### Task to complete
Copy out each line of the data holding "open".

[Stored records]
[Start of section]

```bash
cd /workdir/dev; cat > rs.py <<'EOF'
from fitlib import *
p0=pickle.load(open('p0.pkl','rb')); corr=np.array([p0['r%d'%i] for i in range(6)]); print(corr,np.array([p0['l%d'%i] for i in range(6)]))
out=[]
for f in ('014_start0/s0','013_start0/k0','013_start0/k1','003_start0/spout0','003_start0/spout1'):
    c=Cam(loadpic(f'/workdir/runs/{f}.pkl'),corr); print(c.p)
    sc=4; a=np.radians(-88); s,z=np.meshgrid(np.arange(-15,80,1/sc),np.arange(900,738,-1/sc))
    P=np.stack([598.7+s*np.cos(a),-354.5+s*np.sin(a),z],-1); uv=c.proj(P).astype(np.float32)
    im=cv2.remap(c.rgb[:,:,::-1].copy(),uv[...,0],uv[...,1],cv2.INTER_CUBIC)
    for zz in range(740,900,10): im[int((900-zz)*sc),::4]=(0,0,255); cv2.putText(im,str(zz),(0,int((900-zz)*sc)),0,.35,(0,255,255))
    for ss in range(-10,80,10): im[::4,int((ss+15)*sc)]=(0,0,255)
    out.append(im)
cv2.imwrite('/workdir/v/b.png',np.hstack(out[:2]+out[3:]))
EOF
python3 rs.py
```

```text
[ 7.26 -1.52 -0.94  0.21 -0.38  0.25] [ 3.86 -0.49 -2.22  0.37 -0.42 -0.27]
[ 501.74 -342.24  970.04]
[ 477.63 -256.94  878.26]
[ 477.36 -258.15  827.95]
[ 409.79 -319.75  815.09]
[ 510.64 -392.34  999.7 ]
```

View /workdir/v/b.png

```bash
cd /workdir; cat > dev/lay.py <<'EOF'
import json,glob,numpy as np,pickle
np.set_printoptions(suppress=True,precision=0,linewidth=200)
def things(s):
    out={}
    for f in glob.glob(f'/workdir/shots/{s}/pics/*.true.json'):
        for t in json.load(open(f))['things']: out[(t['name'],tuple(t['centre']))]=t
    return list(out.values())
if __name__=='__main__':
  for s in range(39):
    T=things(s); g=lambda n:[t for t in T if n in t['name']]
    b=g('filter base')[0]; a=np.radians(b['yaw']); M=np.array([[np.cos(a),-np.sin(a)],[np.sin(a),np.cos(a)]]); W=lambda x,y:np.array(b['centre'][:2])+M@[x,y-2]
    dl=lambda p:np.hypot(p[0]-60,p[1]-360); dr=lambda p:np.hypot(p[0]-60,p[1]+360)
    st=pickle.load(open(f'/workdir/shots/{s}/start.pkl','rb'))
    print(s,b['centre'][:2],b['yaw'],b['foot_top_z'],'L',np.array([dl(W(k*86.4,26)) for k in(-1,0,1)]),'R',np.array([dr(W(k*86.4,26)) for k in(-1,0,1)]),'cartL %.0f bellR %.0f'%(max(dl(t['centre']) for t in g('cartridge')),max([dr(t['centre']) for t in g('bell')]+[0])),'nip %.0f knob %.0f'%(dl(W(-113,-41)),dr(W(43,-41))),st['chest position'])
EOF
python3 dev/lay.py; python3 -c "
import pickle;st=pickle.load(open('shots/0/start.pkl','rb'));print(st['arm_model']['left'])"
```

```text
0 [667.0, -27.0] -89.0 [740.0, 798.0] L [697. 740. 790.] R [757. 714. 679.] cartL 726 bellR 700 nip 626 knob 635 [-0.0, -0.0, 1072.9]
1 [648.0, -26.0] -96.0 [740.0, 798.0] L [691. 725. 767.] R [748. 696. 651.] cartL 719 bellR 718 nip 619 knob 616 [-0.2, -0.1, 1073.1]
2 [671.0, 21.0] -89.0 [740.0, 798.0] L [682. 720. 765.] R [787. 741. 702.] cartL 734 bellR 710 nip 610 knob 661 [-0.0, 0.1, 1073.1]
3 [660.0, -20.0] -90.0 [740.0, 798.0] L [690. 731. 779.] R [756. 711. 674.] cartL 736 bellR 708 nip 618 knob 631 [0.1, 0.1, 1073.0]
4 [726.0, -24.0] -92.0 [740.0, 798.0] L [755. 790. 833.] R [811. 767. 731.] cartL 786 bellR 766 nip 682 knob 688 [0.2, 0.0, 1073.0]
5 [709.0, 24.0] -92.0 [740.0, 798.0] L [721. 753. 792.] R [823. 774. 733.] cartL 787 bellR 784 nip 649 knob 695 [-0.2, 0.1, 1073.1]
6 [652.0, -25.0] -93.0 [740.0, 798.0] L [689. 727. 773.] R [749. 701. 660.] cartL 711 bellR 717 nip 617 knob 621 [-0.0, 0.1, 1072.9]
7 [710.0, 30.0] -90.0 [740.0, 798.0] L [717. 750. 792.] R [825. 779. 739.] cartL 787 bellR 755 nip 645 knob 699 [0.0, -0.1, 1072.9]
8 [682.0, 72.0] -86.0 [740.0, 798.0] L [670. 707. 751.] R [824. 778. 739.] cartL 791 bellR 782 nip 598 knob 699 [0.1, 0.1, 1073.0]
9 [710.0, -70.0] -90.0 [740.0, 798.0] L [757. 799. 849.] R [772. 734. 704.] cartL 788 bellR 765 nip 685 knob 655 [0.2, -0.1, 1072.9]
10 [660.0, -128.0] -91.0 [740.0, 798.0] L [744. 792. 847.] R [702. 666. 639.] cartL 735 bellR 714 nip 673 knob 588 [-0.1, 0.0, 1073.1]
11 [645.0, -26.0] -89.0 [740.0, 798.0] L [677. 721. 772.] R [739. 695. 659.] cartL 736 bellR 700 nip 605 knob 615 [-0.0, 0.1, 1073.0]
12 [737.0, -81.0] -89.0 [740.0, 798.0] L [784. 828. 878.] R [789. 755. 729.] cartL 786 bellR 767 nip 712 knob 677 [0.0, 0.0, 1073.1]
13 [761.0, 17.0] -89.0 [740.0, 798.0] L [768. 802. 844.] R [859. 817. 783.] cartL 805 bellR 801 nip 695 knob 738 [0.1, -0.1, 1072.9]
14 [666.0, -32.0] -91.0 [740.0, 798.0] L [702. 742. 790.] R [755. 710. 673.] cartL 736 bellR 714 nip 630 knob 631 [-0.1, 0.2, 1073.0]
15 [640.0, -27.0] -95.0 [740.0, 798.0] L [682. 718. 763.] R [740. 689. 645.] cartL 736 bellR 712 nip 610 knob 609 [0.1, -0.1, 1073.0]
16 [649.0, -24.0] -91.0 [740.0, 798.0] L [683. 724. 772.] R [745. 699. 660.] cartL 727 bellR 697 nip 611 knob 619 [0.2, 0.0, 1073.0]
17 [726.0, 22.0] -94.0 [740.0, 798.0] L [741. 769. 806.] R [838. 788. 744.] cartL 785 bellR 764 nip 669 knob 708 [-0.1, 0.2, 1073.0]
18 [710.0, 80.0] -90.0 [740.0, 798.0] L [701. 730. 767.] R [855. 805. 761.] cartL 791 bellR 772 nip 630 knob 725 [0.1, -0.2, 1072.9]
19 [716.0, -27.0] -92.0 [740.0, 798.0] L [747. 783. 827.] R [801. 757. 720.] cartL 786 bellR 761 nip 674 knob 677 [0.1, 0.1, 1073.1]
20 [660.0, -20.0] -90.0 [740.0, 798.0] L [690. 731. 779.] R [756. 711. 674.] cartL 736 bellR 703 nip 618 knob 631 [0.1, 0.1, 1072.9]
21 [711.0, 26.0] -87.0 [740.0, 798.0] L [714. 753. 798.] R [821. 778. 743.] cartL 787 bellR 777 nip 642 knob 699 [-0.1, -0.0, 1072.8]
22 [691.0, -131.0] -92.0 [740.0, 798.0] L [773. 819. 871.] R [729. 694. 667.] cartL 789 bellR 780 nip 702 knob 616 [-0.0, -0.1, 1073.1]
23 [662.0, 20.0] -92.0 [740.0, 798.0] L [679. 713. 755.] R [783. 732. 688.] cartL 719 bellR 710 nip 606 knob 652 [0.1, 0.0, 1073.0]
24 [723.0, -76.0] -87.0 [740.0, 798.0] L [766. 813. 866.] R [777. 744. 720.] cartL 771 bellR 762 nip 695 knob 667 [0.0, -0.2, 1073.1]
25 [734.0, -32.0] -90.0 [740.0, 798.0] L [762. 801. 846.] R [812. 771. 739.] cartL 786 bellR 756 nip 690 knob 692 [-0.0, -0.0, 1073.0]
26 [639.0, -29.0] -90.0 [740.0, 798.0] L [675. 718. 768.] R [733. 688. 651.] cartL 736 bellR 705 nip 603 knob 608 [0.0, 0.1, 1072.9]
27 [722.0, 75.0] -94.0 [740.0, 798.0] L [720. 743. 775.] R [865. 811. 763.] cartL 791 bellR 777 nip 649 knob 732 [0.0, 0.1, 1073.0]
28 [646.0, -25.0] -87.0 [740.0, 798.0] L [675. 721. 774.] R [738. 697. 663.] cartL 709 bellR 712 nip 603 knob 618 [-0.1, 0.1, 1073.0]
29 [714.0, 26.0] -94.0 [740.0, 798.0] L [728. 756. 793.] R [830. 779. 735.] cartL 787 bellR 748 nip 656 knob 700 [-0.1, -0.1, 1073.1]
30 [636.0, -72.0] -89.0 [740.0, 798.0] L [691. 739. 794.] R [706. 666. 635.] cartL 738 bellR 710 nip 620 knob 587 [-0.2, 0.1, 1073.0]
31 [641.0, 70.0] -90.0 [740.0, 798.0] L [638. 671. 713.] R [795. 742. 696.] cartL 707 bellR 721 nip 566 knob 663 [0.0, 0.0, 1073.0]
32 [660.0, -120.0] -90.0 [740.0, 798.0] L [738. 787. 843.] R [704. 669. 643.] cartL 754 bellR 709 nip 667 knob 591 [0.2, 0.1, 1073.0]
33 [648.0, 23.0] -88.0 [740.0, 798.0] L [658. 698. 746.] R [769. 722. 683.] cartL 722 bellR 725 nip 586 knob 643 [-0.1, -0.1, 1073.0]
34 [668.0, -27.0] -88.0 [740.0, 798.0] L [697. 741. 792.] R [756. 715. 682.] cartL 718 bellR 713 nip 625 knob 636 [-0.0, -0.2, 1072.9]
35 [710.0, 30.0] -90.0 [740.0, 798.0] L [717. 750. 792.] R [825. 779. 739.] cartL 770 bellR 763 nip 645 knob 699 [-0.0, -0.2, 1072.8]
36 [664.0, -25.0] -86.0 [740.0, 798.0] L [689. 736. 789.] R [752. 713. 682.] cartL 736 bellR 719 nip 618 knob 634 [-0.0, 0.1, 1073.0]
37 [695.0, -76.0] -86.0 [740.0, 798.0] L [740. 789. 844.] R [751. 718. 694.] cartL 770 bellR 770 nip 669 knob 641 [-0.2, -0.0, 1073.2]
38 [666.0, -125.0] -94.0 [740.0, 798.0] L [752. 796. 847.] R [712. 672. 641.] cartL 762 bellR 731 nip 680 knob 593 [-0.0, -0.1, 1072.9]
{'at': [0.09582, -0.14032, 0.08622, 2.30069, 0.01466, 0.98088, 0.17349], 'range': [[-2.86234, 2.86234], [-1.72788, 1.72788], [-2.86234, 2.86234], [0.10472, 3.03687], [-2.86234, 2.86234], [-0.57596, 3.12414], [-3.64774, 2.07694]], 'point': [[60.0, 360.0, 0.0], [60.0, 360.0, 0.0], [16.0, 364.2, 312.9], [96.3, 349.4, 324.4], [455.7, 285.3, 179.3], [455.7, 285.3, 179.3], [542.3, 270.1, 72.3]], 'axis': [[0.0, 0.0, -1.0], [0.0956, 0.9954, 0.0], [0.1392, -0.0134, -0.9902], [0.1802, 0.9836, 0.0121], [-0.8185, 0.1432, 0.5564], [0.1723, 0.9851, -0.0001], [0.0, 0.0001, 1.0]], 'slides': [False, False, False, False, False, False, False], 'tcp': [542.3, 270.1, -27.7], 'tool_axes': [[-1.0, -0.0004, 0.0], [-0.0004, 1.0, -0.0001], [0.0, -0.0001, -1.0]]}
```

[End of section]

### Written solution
p0=pickle.load(open('p0.pkl','rb')); corr=np.array([p0['r%d'%i] for i in range(6)]); print(corr,np.array([p0['l%d'%i] for i in range(6)]))
        for t in json.load(open(f))['things']: out[(t['name'],tuple(t['centre']))]=t
    st=pickle.load(open(f'/workdir/shots/{s}/start.pkl','rb'))
import pickle;st=pickle.load(open('shots/0/start.pkl','rb'));print(st['arm_model']['left'])"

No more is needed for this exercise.